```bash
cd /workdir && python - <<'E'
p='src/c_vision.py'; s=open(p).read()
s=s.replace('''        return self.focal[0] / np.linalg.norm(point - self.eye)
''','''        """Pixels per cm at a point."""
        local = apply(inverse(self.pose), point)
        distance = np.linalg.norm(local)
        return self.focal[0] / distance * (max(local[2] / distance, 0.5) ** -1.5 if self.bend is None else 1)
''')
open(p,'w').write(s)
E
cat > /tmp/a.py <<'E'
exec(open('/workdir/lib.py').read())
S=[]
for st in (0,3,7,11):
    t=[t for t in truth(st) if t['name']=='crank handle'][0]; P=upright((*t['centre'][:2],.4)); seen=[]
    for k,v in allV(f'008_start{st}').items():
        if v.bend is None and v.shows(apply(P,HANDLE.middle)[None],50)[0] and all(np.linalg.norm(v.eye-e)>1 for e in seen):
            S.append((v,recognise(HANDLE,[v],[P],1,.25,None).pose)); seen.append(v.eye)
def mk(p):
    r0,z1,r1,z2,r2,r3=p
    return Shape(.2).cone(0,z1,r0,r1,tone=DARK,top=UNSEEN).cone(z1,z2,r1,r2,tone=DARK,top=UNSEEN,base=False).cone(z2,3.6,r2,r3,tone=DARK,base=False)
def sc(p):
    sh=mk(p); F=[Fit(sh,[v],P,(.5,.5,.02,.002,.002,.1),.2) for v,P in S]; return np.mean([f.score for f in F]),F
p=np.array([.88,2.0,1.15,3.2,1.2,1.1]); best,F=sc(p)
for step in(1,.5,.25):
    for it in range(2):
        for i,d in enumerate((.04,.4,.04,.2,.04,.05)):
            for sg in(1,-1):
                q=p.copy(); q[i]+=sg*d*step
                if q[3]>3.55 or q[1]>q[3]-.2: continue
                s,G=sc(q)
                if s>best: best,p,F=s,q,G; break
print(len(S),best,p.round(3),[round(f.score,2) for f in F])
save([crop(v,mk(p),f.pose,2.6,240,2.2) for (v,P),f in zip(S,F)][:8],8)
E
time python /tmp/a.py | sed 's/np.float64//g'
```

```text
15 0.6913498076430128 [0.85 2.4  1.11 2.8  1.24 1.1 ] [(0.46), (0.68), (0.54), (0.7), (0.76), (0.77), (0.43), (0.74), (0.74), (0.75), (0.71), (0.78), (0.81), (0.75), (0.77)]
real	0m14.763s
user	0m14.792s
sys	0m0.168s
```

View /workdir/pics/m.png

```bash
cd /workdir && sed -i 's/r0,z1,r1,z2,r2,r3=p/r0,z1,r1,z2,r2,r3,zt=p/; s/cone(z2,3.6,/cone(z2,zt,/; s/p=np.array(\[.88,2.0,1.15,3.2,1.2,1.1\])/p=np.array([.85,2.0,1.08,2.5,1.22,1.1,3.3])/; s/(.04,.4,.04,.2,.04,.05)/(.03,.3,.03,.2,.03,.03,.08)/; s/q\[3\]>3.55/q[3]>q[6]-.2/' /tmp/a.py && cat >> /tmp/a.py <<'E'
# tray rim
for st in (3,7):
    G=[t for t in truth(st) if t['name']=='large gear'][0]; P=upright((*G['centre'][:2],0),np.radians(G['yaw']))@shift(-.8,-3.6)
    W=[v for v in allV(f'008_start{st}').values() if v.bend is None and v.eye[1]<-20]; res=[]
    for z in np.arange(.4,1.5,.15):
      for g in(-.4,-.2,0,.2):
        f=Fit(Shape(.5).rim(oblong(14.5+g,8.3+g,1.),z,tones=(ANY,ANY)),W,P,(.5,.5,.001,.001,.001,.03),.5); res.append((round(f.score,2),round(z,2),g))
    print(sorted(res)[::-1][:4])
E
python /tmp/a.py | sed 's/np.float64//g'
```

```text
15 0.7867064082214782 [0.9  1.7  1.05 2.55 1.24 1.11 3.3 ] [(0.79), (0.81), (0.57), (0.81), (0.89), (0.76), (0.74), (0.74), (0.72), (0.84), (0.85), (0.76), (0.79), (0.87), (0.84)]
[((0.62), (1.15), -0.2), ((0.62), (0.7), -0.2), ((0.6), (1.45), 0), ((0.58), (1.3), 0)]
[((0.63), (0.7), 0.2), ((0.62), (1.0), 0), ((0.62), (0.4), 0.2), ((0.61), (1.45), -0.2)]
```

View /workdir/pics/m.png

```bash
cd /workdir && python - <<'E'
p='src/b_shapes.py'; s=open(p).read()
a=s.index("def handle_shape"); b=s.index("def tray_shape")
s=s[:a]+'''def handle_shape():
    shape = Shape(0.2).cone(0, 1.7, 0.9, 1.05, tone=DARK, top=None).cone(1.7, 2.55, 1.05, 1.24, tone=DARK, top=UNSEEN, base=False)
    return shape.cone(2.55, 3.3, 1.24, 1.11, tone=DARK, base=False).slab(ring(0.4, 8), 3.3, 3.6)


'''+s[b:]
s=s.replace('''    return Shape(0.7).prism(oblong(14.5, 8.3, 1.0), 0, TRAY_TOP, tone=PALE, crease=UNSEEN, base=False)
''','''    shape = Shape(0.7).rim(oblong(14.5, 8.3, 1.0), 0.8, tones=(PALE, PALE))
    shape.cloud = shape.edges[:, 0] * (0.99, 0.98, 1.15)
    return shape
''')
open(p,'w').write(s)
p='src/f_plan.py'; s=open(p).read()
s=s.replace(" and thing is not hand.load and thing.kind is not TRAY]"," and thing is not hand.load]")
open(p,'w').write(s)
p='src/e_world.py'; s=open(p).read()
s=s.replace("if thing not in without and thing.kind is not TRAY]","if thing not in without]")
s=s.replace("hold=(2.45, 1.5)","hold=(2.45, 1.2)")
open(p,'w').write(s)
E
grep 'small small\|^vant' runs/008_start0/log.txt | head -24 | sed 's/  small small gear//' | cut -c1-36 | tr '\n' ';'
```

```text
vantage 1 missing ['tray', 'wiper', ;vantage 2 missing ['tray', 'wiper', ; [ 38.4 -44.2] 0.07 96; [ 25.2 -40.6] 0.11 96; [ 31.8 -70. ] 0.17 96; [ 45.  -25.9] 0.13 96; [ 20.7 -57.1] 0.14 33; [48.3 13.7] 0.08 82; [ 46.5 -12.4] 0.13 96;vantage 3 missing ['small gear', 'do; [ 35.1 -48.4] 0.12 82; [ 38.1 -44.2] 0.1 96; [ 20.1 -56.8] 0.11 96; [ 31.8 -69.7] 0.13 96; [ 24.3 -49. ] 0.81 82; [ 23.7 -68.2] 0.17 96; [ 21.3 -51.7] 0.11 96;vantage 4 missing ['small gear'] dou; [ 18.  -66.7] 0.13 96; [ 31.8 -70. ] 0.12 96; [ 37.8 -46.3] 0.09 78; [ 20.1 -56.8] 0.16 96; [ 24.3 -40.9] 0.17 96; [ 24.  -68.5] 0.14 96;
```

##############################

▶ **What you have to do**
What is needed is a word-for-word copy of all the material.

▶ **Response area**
```bash
cd /workdir && python - <<'E'
p='src/c_vision.py'; s=open(p).read()
s=s.replace('''        return self.focal[0] / np.linalg.norm(point - self.eye)
''','''        """Pixels per cm at a point."""
        local = apply(inverse(self.pose), point)
        distance = np.linalg.norm(local)
        return self.focal[0] / distance * (max(local[2] / distance, 0.5) ** -1.5 if self.bend is None else 1)
''')
open(p,'w').write(s)
E
cat > /tmp/a.py <<'E'
exec(open('/workdir/lib.py').read())
S=[]
for st in (0,3,7,11):
    t=[t for t in truth(st) if t['name']=='crank handle'][0]; P=upright((*t['centre'][:2],.4)); seen=[]
    for k,v in allV(f'008_start{st}').items():
        if v.bend is None and v.shows(apply(P,HANDLE.middle)[None],50)[0] and all(np.linalg.norm(v.eye-e)>1 for e in seen):
            S.append((v,recognise(HANDLE,[v],[P],1,.25,None).pose)); seen.append(v.eye)
def mk(p):
    r0,z1,r1,z2,r2,r3=p
    return Shape(.2).cone(0,z1,r0,r1,tone=DARK,top=UNSEEN).cone(z1,z2,r1,r2,tone=DARK,top=UNSEEN,base=False).cone(z2,3.6,r2,r3,tone=DARK,base=False)
def sc(p):
    sh=mk(p); F=[Fit(sh,[v],P,(.5,.5,.02,.002,.002,.1),.2) for v,P in S]; return np.mean([f.score for f in F]),F
p=np.array([.88,2.0,1.15,3.2,1.2,1.1]); best,F=sc(p)
for step in(1,.5,.25):
    for it in range(2):
        for i,d in enumerate((.04,.4,.04,.2,.04,.05)):
            for sg in(1,-1):
                q=p.copy(); q[i]+=sg*d*step
                if q[3]>3.55 or q[1]>q[3]-.2: continue
                s,G=sc(q)
                if s>best: best,p,F=s,q,G; break
print(len(S),best,p.round(3),[round(f.score,2) for f in F])
save([crop(v,mk(p),f.pose,2.6,240,2.2) for (v,P),f in zip(S,F)][:8],8)
E
time python /tmp/a.py | sed 's/np.float64//g'
```

```text
15 0.6913498076430128 [0.85 2.4  1.11 2.8  1.24 1.1 ] [(0.46), (0.68), (0.54), (0.7), (0.76), (0.77), (0.43), (0.74), (0.74), (0.75), (0.71), (0.78), (0.81), (0.75), (0.77)]
real	0m14.763s
user	0m14.792s
sys	0m0.168s
```

View /workdir/pics/m.png

```bash
cd /workdir && sed -i 's/r0,z1,r1,z2,r2,r3=p/r0,z1,r1,z2,r2,r3,zt=p/; s/cone(z2,3.6,/cone(z2,zt,/; s/p=np.array(\[.88,2.0,1.15,3.2,1.2,1.1\])/p=np.array([.85,2.0,1.08,2.5,1.22,1.1,3.3])/; s/(.04,.4,.04,.2,.04,.05)/(.03,.3,.03,.2,.03,.03,.08)/; s/q\[3\]>3.55/q[3]>q[6]-.2/' /tmp/a.py && cat >> /tmp/a.py <<'E'
# tray rim
for st in (3,7):
    G=[t for t in truth(st) if t['name']=='large gear'][0]; P=upright((*G['centre'][:2],0),np.radians(G['yaw']))@shift(-.8,-3.6)
    W=[v for v in allV(f'008_start{st}').values() if v.bend is None and v.eye[1]<-20]; res=[]
    for z in np.arange(.4,1.5,.15):
      for g in(-.4,-.2,0,.2):
        f=Fit(Shape(.5).rim(oblong(14.5+g,8.3+g,1.),z,tones=(ANY,ANY)),W,P,(.5,.5,.001,.001,.001,.03),.5); res.append((round(f.score,2),round(z,2),g))
    print(sorted(res)[::-1][:4])
E
python /tmp/a.py | sed 's/np.float64//g'
```

```text
15 0.7867064082214782 [0.9  1.7  1.05 2.55 1.24 1.11 3.3 ] [(0.79), (0.81), (0.57), (0.81), (0.89), (0.76), (0.74), (0.74), (0.72), (0.84), (0.85), (0.76), (0.79), (0.87), (0.84)]
[((0.62), (1.15), -0.2), ((0.62), (0.7), -0.2), ((0.6), (1.45), 0), ((0.58), (1.3), 0)]
[((0.63), (0.7), 0.2), ((0.62), (1.0), 0), ((0.62), (0.4), 0.2), ((0.61), (1.45), -0.2)]
```

View /workdir/pics/m.png

```bash
cd /workdir && python - <<'E'
p='src/b_shapes.py'; s=open(p).read()
a=s.index("def handle_shape"); b=s.index("def tray_shape")
s=s[:a]+'''def handle_shape():
    shape = Shape(0.2).cone(0, 1.7, 0.9, 1.05, tone=DARK, top=None).cone(1.7, 2.55, 1.05, 1.24, tone=DARK, top=UNSEEN, base=False)
    return shape.cone(2.55, 3.3, 1.24, 1.11, tone=DARK, base=False).slab(ring(0.4, 8), 3.3, 3.6)


'''+s[b:]
s=s.replace('''    return Shape(0.7).prism(oblong(14.5, 8.3, 1.0), 0, TRAY_TOP, tone=PALE, crease=UNSEEN, base=False)
''','''    shape = Shape(0.7).rim(oblong(14.5, 8.3, 1.0), 0.8, tones=(PALE, PALE))
    shape.cloud = shape.edges[:, 0] * (0.99, 0.98, 1.15)
    return shape
''')
open(p,'w').write(s)
p='src/f_plan.py'; s=open(p).read()
s=s.replace(" and thing is not hand.load and thing.kind is not TRAY]"," and thing is not hand.load]")
open(p,'w').write(s)
p='src/e_world.py'; s=open(p).read()
s=s.replace("if thing not in without and thing.kind is not TRAY]","if thing not in without]")
s=s.replace("hold=(2.45, 1.5)","hold=(2.45, 1.2)")
open(p,'w').write(s)
E
grep 'small small\|^vant' runs/008_start0/log.txt | head -24 | sed 's/  small small gear//' | cut -c1-36 | tr '\n' ';'
```

```text
vantage 1 missing ['tray', 'wiper', ;vantage 2 missing ['tray', 'wiper', ; [ 38.4 -44.2] 0.07 96; [ 25.2 -40.6] 0.11 96; [ 31.8 -70. ] 0.17 96; [ 45.  -25.9] 0.13 96; [ 20.7 -57.1] 0.14 33; [48.3 13.7] 0.08 82; [ 46.5 -12.4] 0.13 96;vantage 3 missing ['small gear', 'do; [ 35.1 -48.4] 0.12 82; [ 38.1 -44.2] 0.1 96; [ 20.1 -56.8] 0.11 96; [ 31.8 -69.7] 0.13 96; [ 24.3 -49. ] 0.81 82; [ 23.7 -68.2] 0.17 96; [ 21.3 -51.7] 0.11 96;vantage 4 missing ['small gear'] dou; [ 18.  -66.7] 0.13 96; [ 31.8 -70. ] 0.12 96; [ 37.8 -46.3] 0.09 78; [ 20.1 -56.8] 0.16 96; [ 24.3 -40.9] 0.17 96; [ 24.  -68.5] 0.14 96;
```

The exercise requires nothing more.